A Feminist Critique of Science (1988), Part II

Anne K. Mellor

[Continuation of Chap. 5 of Anne K. Mellor, Mary Shelley: Her Life, Her Fictions, Her Monsters (1988). The pagination is marked with double curled brackets {{--}} to distinguish this version from the 1987 essay.]

{{107}} Mary Shelley based Victor Frankenstein's attempt to create a new species from dead organic matter through the use of chemistry and electricity on the most advanced scientific research of the early nineteenth century. Her vision of the isolated scientist discovering the secret of life is no mere fantasy but a plausible prediction of what science might accomplish. As such, Frankenstein has rightly been hailed as the first legitimate example of that genre we call science fiction. Brian Aldiss has tentatively defined science fiction as "the search for a definition of man and his status in the universe which will stand in our advanced but confused state of knowledge (science), and is characteristically cast in the Gothic or post-Gothic mold." And Eric Rabkin and Robert Sc[h]oles have identified the conventional elements of science fiction as "speculation and social criticism, hardware and exotic adventure."30 We might expand these criteria to say that science fiction is a genre that (1) is grounded on valid scientific research; (2) gives a persuasive prediction of what science might be able to accomplish in the foreseeable future; and (3) offers a humanistic critique of either specific technological inventions or the very nature of scientific thinking.
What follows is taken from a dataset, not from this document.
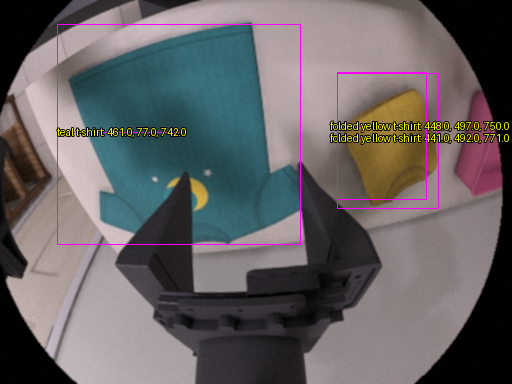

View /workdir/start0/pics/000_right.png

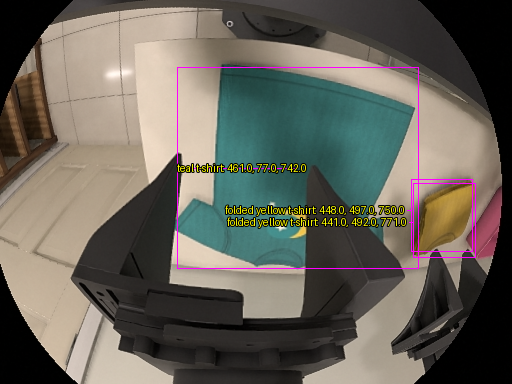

Frankenstein is notable both for its grasp of the nature of the seventeenth-century scientific revolution and its perspicacious analysis of the dangers inherent in that enterprise. Mary Shelley provides us with the first portrait of what the popular media has since caricatured as the "mad scientist," a figure that finds its modern apotheosis in Stanley Kubrick's Dr. Strangelove (1964). But Mary Shelley's portrait of Victor Frankenstein is both more subtle and more persuasive than subsequent media versions.

Mary Shelley recognized that Frankenstein's passion for his scientific research is a displacement of normal emotions and healthy human relationships. Obsessed by his vision of the limitless power to be gained from his newly discovered capacity to bestow animation, Victor Frankenstein devotes all his time and "ardour" to his experimental research, the creating of a human being. He becomes oblivious to the world around him, to his family and friends, even to his own health. {{108}} As he admits, "my cheek had grown pale with study, and my person became emaciated with confinement" (49) as "a resistless, and almost frantic impulse, urged me forward; I seemed to have lost all soul or sensation but for this one pursuit" (50). In his compulsive desire to complete his experiment, he ignores the beauty of nature and stops corresponding with his father and Elizabeth. "I could not tear my thoughts from my employment, loathsome in itself; but which had taken hold of my imagination. I wished, as it were, to procrastinate my feelings of affection, until the great object of my affection was compleated" (manuscript version of 50: 29-33). Frankenstein has clearly substituted his scientific research for normal emotional interactions. His only "object of affection" has become the experiment on the laboratory table before him.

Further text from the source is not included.